Using Machine Learning to Predict Student Outcomes
Student retention remains one of the greatest concerns for higher education institutions worldwide. In the U.S. only about 60% of students graduate within six years. Retention rates are used as an indication of how many undergraduate students who start their studies at a college will continue their studies that at that college.
Many factors play a role in early withdrawal from university, mostly to do with financial and personal reasons. Universities and colleges also lose students when they decide to study at other schools, or take online courses at other schools or decide to take their sophomore year off.
Technology in the form of machine learning is being used by universities to improve their student support and retention rates. The value of machine learning for the improvement of retention rates lies in its predictive power. Machine learning algorithms are able to analyze vast data sets and identify students who are at risk of abandoning their studies.
For instance, it’s a well-known fact that students who do poorly academically are less likely to graduate.

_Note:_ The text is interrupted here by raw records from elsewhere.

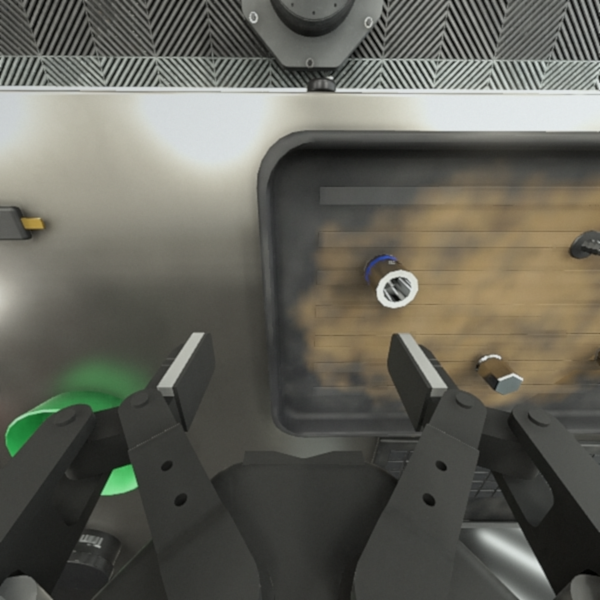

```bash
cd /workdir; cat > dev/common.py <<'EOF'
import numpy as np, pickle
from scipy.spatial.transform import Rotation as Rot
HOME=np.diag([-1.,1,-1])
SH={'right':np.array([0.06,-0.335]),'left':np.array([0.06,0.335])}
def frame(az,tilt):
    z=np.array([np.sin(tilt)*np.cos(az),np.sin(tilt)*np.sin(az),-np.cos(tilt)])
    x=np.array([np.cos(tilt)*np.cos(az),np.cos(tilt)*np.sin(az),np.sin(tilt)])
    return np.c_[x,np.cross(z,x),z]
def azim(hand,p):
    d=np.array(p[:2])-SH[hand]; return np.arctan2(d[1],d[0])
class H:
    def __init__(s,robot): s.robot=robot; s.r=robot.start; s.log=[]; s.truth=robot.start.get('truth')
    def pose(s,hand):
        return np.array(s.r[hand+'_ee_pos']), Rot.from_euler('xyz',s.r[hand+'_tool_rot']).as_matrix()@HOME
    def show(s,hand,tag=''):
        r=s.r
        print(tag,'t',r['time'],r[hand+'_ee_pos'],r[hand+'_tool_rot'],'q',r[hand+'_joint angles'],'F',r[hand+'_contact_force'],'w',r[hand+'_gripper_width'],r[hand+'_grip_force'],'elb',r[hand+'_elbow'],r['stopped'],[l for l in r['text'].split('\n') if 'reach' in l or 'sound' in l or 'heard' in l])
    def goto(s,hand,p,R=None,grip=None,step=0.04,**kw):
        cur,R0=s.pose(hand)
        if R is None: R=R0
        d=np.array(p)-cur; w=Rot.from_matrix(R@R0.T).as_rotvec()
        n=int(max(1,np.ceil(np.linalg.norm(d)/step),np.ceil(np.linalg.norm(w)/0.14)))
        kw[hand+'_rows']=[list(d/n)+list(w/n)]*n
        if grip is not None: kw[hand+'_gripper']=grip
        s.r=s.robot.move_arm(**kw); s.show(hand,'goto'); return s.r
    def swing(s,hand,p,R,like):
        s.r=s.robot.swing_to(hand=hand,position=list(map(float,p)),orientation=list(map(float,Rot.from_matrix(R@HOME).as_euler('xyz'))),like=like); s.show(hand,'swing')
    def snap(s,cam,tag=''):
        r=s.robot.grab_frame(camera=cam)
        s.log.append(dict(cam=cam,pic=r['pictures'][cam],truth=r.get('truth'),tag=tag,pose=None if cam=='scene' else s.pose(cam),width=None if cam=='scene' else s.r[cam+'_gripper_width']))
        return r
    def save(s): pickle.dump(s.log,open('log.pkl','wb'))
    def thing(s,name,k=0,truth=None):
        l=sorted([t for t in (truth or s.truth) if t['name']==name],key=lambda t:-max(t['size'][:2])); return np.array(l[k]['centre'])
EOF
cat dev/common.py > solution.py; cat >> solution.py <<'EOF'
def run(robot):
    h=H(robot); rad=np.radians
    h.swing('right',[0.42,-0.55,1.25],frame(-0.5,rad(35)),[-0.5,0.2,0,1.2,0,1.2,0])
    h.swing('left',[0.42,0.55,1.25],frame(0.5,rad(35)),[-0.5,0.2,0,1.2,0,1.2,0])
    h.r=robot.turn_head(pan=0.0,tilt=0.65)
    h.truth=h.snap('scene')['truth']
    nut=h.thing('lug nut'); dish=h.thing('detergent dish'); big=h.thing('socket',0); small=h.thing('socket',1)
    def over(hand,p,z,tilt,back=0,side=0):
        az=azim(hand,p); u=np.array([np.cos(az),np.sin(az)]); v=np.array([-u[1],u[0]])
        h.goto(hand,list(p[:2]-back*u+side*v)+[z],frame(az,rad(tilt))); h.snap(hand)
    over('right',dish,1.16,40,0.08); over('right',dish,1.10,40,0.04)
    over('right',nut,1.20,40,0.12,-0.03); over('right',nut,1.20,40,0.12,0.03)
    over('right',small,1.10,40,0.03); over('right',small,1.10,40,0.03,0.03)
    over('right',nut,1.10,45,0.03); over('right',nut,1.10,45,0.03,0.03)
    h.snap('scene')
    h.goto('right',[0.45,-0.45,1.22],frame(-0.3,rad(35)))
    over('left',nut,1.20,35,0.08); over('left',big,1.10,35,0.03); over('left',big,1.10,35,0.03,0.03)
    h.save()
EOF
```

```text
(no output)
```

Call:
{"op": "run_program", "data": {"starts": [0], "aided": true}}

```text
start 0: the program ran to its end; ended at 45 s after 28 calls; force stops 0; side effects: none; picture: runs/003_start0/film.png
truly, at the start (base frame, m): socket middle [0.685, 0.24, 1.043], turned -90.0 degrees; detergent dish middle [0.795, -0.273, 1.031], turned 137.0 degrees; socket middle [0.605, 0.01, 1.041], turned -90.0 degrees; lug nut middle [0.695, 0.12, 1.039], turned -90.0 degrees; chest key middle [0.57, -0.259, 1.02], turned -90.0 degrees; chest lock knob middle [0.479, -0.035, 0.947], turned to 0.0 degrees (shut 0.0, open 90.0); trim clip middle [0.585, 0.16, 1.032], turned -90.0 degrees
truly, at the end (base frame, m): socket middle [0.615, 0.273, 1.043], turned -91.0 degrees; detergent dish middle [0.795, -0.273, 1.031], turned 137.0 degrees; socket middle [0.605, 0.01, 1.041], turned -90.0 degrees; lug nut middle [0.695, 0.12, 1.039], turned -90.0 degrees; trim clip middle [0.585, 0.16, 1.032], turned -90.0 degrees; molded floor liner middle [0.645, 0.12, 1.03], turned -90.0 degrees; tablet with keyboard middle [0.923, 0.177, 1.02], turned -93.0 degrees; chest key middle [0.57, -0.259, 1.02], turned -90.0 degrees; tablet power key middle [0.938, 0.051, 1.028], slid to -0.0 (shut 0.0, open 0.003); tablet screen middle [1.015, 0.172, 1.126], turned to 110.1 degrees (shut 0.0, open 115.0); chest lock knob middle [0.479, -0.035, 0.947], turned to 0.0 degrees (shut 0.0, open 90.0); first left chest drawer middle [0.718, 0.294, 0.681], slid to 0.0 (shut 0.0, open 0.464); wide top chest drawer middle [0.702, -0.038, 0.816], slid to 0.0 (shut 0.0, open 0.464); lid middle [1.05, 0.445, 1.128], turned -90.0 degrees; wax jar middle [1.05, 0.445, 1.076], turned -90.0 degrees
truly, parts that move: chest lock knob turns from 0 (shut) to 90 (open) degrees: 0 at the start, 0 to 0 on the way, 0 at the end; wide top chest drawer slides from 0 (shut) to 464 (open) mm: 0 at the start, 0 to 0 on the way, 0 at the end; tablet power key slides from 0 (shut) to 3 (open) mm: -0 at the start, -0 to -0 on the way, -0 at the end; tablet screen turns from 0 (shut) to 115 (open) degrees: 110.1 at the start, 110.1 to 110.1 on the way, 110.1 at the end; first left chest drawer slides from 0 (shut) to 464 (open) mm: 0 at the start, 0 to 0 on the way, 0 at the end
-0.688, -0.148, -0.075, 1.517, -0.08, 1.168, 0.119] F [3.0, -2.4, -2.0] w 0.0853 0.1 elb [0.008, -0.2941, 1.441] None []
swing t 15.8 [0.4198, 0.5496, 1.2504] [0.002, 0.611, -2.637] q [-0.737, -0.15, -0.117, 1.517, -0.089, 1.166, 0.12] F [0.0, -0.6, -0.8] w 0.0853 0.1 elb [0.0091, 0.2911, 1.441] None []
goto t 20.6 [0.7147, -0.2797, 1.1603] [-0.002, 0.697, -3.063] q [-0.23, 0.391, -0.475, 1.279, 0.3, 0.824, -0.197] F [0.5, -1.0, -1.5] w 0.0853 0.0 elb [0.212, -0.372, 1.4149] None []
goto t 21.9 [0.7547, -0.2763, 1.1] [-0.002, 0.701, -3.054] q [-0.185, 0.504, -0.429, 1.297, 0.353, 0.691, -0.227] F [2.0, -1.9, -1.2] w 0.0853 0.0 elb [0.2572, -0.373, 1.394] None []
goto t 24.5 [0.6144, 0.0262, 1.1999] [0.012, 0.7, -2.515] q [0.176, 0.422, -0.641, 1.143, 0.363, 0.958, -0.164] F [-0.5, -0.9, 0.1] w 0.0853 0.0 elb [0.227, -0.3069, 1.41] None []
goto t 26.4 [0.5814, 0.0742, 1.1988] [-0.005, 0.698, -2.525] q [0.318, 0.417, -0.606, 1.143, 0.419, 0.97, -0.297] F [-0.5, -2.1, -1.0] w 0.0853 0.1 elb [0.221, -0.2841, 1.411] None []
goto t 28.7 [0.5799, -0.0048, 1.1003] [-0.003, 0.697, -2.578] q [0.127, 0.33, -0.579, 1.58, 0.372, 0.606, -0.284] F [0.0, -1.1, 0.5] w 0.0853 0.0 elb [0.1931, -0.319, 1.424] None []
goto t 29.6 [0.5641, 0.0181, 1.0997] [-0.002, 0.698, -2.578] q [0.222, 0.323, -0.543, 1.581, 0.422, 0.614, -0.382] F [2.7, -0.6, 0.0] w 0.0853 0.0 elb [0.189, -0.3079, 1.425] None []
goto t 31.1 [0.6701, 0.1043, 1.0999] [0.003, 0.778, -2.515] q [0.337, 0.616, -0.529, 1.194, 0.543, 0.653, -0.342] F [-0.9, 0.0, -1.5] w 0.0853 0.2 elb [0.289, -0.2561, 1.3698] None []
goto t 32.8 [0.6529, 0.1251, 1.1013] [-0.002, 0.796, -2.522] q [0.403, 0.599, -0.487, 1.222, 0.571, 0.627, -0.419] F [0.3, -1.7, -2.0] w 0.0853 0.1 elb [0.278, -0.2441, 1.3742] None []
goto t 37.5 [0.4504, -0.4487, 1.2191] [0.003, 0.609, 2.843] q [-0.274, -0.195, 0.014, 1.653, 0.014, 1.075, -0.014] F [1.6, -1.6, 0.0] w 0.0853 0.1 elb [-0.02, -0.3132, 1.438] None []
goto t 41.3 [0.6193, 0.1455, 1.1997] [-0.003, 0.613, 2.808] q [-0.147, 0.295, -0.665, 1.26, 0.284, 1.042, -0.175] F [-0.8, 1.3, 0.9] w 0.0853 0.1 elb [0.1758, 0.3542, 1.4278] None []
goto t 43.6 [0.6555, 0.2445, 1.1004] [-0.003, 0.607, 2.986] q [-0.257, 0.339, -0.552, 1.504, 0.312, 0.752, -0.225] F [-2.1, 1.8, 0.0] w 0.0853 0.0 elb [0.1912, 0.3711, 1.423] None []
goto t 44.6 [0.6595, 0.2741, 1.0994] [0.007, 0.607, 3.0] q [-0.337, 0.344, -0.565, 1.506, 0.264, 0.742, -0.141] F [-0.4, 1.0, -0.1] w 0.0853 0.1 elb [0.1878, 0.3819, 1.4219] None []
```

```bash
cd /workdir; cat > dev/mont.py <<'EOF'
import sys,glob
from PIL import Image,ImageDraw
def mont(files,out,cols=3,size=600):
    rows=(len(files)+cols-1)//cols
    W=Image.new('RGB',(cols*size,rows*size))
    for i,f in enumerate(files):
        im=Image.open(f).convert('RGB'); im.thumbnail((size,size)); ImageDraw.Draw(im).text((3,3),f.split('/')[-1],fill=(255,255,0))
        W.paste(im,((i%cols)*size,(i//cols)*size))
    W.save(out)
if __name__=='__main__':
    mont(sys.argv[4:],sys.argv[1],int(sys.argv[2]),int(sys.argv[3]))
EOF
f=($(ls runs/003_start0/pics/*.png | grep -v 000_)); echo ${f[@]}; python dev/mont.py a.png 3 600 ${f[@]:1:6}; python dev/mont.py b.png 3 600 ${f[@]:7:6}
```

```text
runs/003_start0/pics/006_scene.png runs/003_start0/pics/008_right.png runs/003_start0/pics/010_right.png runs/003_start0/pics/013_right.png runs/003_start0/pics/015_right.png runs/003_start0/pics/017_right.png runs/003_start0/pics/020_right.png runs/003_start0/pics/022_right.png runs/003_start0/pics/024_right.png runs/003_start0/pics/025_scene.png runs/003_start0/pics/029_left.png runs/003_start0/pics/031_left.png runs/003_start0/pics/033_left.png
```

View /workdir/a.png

It’s also possible that poor grades in a specific class can be a precursor to a student dropping out of that particular class as well as the entire course.
This is exactly the type of trend that predictive analytics used by Georgia State was able to uncover. The university learned that nursing students who did poorly in Introductory Math did not succeed in completing their course – only 10% of the students who got a C or lower in their math went on to graduate. Of the students who achieved B+ or better, 80% graduated.
Georgia State sprang into action, increasing its number of student advisors. This simple step led to an increase in both its four-year graduation rate and six-year graduation rate by 5% and 6% respectively.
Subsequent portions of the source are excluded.